Introduction
When I was young, I grew up next to a Boeing production plant. My family and I would tour this plant occasionally. This behind the scenes look at how Boeing worked inspired me. Ever since that time I have been interested in engineering and aviation.
A couple years ago I also found the remote control (RC) aviation hobby. This hobby was the perfect combination of my two greatest passions. In my time in the RC hobby, I stumbled upon the concepts of vertical takeoff and landing (VTOL). I was always intrigued by this concept because of its benefits,complexity, and the challenge it presented. But upon further investigation VTOL seemed too hard and time consuming for a young high schooler who liked trial and error better than research. Due to these fears, I never tried my hand at creating a VTOL of my own design. The Capstone class has allowed me to put the time into research and uncover the inner workings of VTOL. It has also inspired me to ask many questions. My research was focused on the following question.
Question
This question, however, inspired other smaller question that must be answered before a cohesive answer can be given. Some of these smaller questions that will be addressed are listed below.
In Depth Design Analysis
In general, vertical takeoff and landing systems use a mechanism to rotate the thrust of the engines to point directly downwards and thus propel the aircraft straight upwards. This is a common feature of any VTOL design, and this is a similar action to what a helicopter can do. This allows the aircraft to takeoff and land without requiring a long runway, but in some cases it also allows the craft to hover in air. These application will be discussed in the following paragraphs. This paragraph is focused on the how-to of do it yourself VTOL.
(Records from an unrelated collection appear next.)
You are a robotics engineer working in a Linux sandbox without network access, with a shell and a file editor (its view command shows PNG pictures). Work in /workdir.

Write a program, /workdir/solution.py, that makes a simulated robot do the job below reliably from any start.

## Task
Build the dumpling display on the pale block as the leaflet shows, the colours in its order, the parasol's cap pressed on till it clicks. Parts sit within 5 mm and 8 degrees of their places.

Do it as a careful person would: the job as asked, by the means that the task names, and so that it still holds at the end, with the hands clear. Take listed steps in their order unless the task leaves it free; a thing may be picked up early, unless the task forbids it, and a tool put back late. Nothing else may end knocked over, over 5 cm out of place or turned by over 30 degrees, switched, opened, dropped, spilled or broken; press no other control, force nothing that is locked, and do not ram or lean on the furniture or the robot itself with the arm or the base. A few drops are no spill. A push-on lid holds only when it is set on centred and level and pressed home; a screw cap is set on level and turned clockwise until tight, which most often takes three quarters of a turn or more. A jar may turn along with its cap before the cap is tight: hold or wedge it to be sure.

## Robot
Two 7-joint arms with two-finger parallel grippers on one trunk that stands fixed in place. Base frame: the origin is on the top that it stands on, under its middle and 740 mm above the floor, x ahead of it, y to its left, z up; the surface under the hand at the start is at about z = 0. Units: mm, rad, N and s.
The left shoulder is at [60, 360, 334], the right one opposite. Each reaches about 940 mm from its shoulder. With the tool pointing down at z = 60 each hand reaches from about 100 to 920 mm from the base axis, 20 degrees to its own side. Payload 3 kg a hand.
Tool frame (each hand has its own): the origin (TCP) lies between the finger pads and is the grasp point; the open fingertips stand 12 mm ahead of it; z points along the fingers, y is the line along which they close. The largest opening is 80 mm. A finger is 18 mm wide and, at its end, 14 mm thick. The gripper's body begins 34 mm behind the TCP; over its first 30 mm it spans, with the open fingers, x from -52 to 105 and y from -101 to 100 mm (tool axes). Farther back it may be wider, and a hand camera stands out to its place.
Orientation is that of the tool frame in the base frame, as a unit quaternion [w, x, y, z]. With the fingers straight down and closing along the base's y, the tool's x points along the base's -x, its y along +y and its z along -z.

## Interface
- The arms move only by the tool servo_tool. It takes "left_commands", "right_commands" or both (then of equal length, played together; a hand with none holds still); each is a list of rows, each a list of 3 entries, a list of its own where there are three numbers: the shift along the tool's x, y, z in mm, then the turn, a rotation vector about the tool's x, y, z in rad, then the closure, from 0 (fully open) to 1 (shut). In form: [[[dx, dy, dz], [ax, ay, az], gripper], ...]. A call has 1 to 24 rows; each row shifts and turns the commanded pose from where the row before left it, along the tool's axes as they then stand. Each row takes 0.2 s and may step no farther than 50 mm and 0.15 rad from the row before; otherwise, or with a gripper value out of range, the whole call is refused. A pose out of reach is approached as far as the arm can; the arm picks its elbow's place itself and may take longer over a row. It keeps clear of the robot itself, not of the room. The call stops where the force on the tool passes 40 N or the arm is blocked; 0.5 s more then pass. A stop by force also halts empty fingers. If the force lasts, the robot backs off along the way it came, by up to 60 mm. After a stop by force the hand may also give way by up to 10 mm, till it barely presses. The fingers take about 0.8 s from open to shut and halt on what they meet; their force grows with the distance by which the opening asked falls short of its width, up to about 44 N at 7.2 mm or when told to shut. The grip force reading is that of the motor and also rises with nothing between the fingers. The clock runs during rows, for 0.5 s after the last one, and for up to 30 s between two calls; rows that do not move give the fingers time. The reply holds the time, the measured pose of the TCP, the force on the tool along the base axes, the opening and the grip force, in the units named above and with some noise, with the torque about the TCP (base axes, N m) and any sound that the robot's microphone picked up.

There is no one right way to design a VTOL plane. The main category of VTOL I will be focusing on is called fixed wing VTOL. This type of VTOL utilizes a “fixed wing” to generate the life that opposes gravity during standard flight. One example of a fixed wing aircraft is a Boeing 737, and an example of a not fixed wing aircraft is a helicopter. But, this category can be broken up further into more specific subdivisions. These subdivisions include: Tilt wing, tilt rotor, Jet lift, and fan life (“VTOL Problems Discussed”). Tilt wing designs rotate the wings and thus the connected engines to point the thrust vertically upwards. Tilt rotors are similar, however, in this case only the motor rotates. The jet and fan lift designs utilize the redirection of thrust from jets engines or electric ducted fan units (EDF).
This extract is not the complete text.